Friday, 12 April 2013

Video Games: real racism in a virtual world

A fascinating new study in the current issue of the New Review of Hypermedia and Multimedia uncovers blatant racism in video games.

I hadn’t thought of race in gaming, but considering video games’ widespread use and impact, it's an issue well worth addressing. And we should look at sexism in gaming, as well.

Researcher Kishonna L. Gray writes that in video-game culture, the default gamer is a white male. Those outside that privileged group are often marginalised, labelled ‘deviant’ and punished for their ‘deviance’. Women, ethnic minorities and people of colour are portrayed in a stereotypical manner, reinforcing notions of whiteness, blackness, racial hierarchies, masculinity and sexuality. 

As part of her research Gray observed, interacted with and interviewed African-American gamers playing Halo Reach®, Gears of War 2®, Call of Duty: Modern Warfare 2®, and Call of Duty: Black Ops® on Xbox Live over a period of eight months. She uncovered disturbing patterns of behaviour and a space racialised by the profiling of non-white or non-male gamers by their speech. In particular, she found that some gamers picked up on linguistic cues from others that suggested they might be black. The black gamer would then be confronted about his colour and provoked by the use of racist slurs. Other gamers would often join in with the insults. The episode would end with one of the gamers leaving or being kicked out of the game, or the offended gamer retaliating with his own volleys of profanity and racist language.
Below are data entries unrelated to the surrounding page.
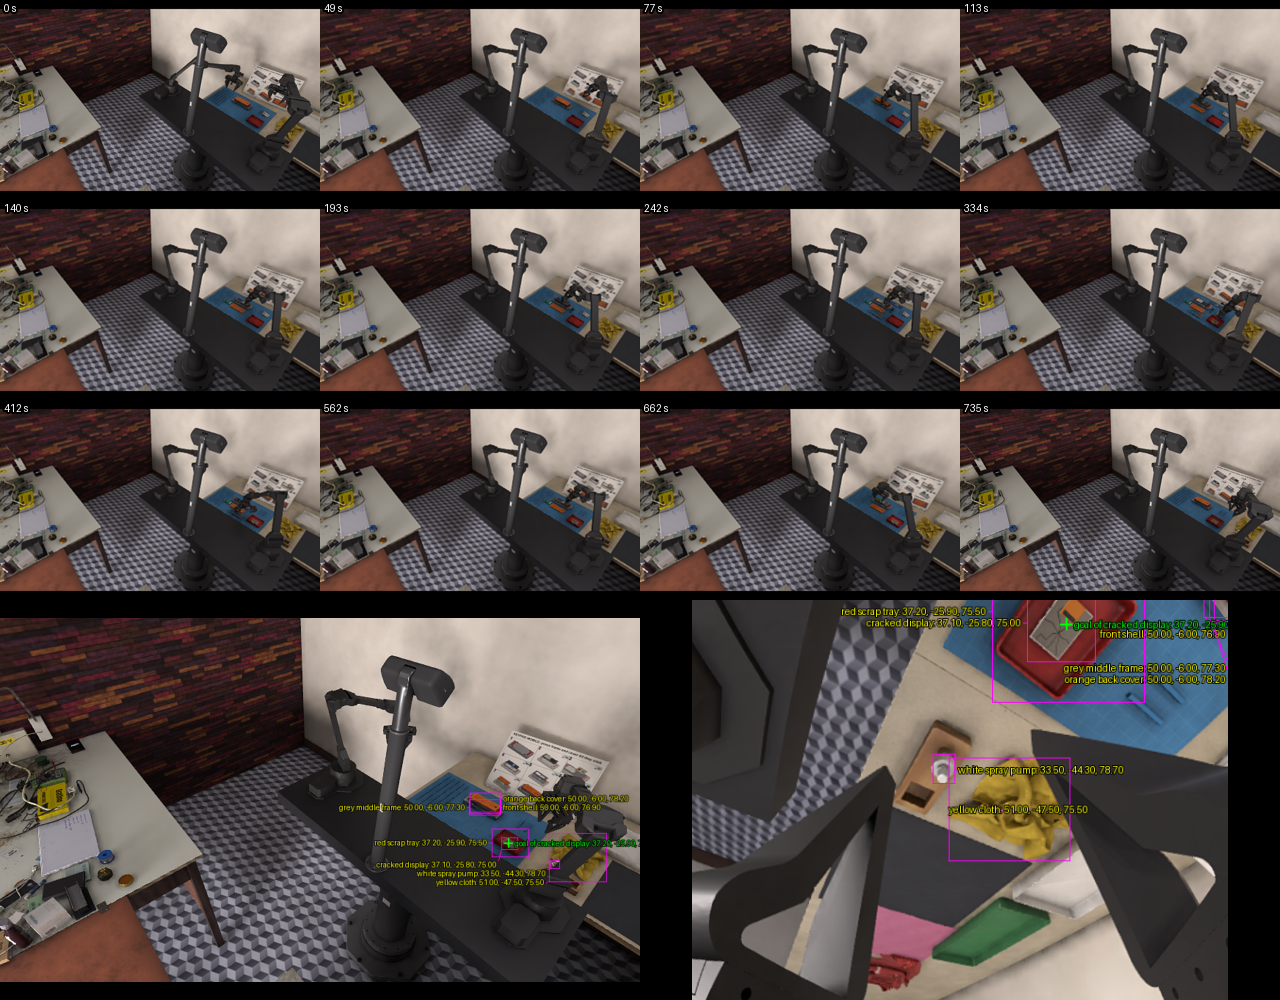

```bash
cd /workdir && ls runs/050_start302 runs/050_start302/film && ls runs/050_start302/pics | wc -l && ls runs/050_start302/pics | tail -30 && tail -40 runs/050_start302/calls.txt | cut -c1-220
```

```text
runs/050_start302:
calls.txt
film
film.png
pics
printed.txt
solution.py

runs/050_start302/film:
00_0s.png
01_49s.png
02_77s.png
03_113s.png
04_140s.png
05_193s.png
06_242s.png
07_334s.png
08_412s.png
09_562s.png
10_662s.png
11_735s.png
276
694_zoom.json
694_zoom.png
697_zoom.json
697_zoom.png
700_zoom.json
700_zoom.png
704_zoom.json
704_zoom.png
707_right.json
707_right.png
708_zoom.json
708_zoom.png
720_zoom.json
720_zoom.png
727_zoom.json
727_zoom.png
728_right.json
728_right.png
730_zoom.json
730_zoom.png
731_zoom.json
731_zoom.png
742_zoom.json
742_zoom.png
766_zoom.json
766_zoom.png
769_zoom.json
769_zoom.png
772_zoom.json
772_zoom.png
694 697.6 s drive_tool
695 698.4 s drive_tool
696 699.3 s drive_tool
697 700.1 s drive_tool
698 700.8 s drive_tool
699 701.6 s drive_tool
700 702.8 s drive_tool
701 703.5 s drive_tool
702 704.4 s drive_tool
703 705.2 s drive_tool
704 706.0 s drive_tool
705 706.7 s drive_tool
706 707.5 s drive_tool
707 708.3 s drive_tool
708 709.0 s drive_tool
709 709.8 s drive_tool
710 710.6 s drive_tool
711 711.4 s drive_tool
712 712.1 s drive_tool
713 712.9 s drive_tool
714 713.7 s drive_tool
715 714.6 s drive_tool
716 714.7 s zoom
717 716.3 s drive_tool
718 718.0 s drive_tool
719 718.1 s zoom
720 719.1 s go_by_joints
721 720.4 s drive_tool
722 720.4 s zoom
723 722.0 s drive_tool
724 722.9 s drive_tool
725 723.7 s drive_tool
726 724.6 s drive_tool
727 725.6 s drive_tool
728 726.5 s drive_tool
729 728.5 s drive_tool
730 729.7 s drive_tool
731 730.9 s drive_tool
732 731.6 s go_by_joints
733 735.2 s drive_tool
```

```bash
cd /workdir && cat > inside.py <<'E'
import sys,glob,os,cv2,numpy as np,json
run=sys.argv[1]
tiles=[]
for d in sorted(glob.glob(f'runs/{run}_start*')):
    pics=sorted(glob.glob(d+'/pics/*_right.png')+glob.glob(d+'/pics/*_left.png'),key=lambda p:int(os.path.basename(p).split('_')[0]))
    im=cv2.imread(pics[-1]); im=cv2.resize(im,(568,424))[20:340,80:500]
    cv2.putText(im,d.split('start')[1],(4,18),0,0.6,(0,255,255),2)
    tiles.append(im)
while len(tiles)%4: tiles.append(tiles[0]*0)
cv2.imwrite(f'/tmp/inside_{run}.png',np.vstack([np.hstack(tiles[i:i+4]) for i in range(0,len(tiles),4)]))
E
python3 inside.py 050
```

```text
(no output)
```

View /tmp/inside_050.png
Most worryingly, such racism appears to be ‘normalised’ in the Xbox Live sessions she observed, with offended users rarely complaining. When Gray confronted the gamers who used racist language, they categorically denied being racist. They further defended themselves by claiming it was ‘just a game’, that the words they used were meaningless or that they would use the same offensive terms to refer to white people.
Gray observes that ‘the overt racism that used to permeate our society has been introduced in this virtual community.’ Although it is difficult to quantify, and may not be the norm across all of Xbox Live, the gamers of colour she interviewed were racially abused daily. They were also adamant that they did not experience similar treatment elsewhere.

Gray concludes that much of this abuse occurs and is allowed to continue because of the mistaken belief that black people, women and minorities are not gamers (in fact, I recently read that 42% of gamers are women); the games themselves continue to be created by and for white males. Until gaming changes considerably, it would appear that only white males can leave their real-world identities behind when they enter the virtual world of Xbox Live.

Black and women game creators, we need you!  Where are you?